30. Поэт по состоянию души

      
           Как и многие другие русские поэты, Валя был поэтом по состоянию души.
           Перебираю его книги. Вот «Отплытие» – его первая книга, изданная в 1957 г., следующая «Жар-птица» – это уже 1958 год. С этих пор Валя стал регулярно печататься. Эти обе книги попали ко мне не из его рук. Зато все последующие  мне подарены Валей и имеют его дарственные надписи. Исключение – двухтомник, вышедший уже после его смерти, он был  подарен мне его братом Димой. 
    
           Мне очень дорога невзрачная на вид книжка стихов «Идя из школы» (1983 г.),  дорога автографом: «Герою этой книги Вадиму Прохоркину с неизменной, почти полувековой дружбой и любовью. В. Берестов. 2.VIII.84». В книжке все стихи обо мне Валя пометил красной пастой, а против стихотворения «Великан» написал: «Лёсик», я же добавил: «Чудов».
    
          Я люблю Валины стихи. Они не вычурные, не заумные, они доходчивы и понятны. То, о чём в них говорится, мне известно, будит воспоминания. Валины стихи любит и вся моя родня. Мы ревниво следили за Валиным творчеством, ждали его стихов, с восторгом встречали каждую его новую книгу. На Валиных стихах выросли наши дети и внуки.
    
          Валины стихи легко читаются, в них чёткая рифма. А главное их достоинство – доступность.
         
          Мое восприятие Валиных стихов, очевидно, иное, чем у других читателей, которые не были знакомы с ним лично, не были знакомы с его семьей, не жили с ним на одной улице, не играли в одни игры, не читали одних и тех же книг, не мечтали вместе:

                О, как с тобой мечтали мы когда-то!
                Их было столько, замыслов и грез…

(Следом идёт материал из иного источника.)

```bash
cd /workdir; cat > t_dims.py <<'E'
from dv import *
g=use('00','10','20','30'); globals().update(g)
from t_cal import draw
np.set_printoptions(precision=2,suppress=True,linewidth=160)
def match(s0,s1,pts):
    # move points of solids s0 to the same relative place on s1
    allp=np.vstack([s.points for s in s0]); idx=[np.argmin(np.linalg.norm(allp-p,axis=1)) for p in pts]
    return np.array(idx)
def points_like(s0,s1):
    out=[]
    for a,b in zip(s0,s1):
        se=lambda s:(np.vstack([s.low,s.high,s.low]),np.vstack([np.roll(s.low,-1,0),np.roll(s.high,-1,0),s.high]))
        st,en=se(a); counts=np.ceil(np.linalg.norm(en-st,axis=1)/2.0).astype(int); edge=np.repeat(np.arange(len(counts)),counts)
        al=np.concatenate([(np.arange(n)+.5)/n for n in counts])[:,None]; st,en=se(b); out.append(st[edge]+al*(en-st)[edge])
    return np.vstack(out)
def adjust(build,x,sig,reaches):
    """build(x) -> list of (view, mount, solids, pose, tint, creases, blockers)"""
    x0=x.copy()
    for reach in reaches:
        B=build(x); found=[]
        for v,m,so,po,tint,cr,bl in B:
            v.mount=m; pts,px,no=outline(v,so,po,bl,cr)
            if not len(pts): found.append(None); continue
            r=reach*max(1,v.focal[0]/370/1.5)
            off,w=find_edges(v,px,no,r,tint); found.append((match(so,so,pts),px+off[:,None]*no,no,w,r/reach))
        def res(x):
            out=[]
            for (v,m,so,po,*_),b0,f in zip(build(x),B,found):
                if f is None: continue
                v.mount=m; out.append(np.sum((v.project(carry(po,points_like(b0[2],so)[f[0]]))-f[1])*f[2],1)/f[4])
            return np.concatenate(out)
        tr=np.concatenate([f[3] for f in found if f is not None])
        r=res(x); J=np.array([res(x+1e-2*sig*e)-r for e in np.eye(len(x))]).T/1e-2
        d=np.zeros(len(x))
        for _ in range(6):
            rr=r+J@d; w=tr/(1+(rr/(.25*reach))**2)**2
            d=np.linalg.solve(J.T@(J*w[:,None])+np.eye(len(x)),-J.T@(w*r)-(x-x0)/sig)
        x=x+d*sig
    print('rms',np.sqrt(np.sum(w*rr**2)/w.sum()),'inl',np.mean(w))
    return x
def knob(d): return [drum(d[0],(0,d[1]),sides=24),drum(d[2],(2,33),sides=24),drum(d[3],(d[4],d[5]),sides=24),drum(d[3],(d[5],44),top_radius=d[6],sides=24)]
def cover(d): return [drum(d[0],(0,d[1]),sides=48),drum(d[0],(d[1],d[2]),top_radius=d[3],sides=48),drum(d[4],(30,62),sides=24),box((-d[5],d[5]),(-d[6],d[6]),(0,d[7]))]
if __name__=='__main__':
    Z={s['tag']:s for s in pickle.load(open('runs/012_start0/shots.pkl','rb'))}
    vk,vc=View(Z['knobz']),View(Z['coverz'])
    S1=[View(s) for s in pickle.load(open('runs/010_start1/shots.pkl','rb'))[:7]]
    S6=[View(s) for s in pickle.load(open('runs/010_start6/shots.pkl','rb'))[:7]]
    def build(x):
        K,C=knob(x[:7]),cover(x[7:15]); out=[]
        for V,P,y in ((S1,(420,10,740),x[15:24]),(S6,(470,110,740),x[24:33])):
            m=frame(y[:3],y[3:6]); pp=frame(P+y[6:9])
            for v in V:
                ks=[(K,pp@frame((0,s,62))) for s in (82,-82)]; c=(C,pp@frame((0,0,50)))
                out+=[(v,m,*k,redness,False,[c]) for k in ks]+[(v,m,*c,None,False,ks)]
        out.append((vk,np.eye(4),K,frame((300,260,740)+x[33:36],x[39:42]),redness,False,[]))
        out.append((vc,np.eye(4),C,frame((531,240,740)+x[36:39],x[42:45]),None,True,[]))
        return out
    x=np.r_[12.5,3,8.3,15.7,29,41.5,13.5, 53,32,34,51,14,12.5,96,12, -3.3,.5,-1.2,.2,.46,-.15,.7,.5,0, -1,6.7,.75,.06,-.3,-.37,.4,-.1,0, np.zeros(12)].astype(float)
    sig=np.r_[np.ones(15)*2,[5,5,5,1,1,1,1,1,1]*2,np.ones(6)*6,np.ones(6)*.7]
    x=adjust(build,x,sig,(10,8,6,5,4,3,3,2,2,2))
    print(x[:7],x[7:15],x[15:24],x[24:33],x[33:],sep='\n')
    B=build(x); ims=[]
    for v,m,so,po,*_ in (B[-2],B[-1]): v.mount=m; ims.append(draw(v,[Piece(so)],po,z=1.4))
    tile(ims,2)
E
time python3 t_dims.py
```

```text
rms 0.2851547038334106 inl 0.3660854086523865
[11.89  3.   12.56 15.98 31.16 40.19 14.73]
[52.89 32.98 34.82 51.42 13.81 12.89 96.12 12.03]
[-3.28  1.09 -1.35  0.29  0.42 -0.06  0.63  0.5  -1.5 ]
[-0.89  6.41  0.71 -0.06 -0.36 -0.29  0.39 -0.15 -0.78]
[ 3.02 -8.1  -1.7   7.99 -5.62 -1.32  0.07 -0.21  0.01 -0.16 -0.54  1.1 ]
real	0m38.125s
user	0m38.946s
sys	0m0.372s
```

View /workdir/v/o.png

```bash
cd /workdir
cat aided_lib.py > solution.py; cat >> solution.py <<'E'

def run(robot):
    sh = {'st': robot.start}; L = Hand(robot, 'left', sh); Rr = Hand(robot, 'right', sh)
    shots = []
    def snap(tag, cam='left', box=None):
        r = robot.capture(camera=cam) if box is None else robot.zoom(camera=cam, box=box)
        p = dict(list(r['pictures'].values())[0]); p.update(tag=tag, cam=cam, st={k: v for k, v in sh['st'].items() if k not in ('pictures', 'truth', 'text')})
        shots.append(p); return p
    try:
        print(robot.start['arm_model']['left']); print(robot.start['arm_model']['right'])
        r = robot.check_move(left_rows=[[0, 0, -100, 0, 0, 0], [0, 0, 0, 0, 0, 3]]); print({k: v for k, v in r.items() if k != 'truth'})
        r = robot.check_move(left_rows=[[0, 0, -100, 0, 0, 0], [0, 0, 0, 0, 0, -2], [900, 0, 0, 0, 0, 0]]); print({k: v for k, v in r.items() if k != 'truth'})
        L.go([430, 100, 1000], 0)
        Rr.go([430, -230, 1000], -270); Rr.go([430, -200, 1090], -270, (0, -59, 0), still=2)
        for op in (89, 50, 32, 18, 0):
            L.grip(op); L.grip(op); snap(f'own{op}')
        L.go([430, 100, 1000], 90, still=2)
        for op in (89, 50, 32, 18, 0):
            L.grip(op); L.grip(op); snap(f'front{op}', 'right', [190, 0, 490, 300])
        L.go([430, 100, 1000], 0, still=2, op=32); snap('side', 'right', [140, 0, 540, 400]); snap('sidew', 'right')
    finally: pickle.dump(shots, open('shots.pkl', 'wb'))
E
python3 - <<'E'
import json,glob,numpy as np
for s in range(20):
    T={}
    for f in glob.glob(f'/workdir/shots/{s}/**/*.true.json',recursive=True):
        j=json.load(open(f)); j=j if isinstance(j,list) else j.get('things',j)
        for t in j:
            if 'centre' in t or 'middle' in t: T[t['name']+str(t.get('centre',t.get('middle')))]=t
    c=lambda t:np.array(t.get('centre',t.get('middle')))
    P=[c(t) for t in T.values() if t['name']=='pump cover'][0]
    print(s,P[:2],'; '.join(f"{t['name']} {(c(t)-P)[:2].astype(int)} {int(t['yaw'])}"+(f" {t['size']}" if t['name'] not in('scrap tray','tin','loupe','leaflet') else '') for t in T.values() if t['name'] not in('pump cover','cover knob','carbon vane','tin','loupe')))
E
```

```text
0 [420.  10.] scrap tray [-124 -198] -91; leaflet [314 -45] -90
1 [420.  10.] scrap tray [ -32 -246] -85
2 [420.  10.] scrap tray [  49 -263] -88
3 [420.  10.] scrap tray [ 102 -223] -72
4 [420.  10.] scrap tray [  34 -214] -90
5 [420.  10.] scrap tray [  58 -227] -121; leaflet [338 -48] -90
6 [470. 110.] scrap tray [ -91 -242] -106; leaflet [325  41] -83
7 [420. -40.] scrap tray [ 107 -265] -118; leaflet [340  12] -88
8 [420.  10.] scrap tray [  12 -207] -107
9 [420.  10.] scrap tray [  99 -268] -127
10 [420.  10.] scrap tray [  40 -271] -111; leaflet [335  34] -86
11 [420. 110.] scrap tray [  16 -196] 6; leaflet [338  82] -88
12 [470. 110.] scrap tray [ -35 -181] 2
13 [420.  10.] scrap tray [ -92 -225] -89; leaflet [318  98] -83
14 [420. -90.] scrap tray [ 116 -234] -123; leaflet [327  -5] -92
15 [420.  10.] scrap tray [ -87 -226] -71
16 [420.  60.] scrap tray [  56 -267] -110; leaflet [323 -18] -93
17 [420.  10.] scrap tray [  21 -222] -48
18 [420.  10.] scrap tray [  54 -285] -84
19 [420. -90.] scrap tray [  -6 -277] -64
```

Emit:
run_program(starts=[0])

           Многое, о ком или о чём писал Валя, было мне знакомо и  узнаваемо, поскольку он  писал не только о своем детстве, он писал о нашем детстве: стихотворение «Великан» – это о Лёсике Чудове, «Девочка с мячом» – о девочке с нашего двора Соне Гусаровой, «Дом с мезонином» – о доме купца Капырина на нашей улице, «Подростки» –  о «войне» мальчишек улица на улицу.
    
           Или возьмем песенку детей из рассказа «Как найти дорожку к дедушке в сторожку»:
                Белка, Белка, расскажи,
                Белка, Белка, покажи,
                Как найти дорожку
                К дедушке в сторожку?

      
          Для обычного читателя – это какая-то абстрактная сторожка, в которой живет дедушка-лесник. А для меня это сторожка - из нашего детства, она и теперь стоит в калужском бору. Когда-то поблизости от неё, в тени высоких сосен, были врыты столы и скамейки для горожан, приходивших в бор на отдых, а в сторожке можно было взять напрокат самовар. Вот эта сторожка, возле которой мы не раз с Валей бывали, и стала прототипом сторожки, которую искали дети в Валиной сказке.
    
           Детские стихи Вали вообще великолепны.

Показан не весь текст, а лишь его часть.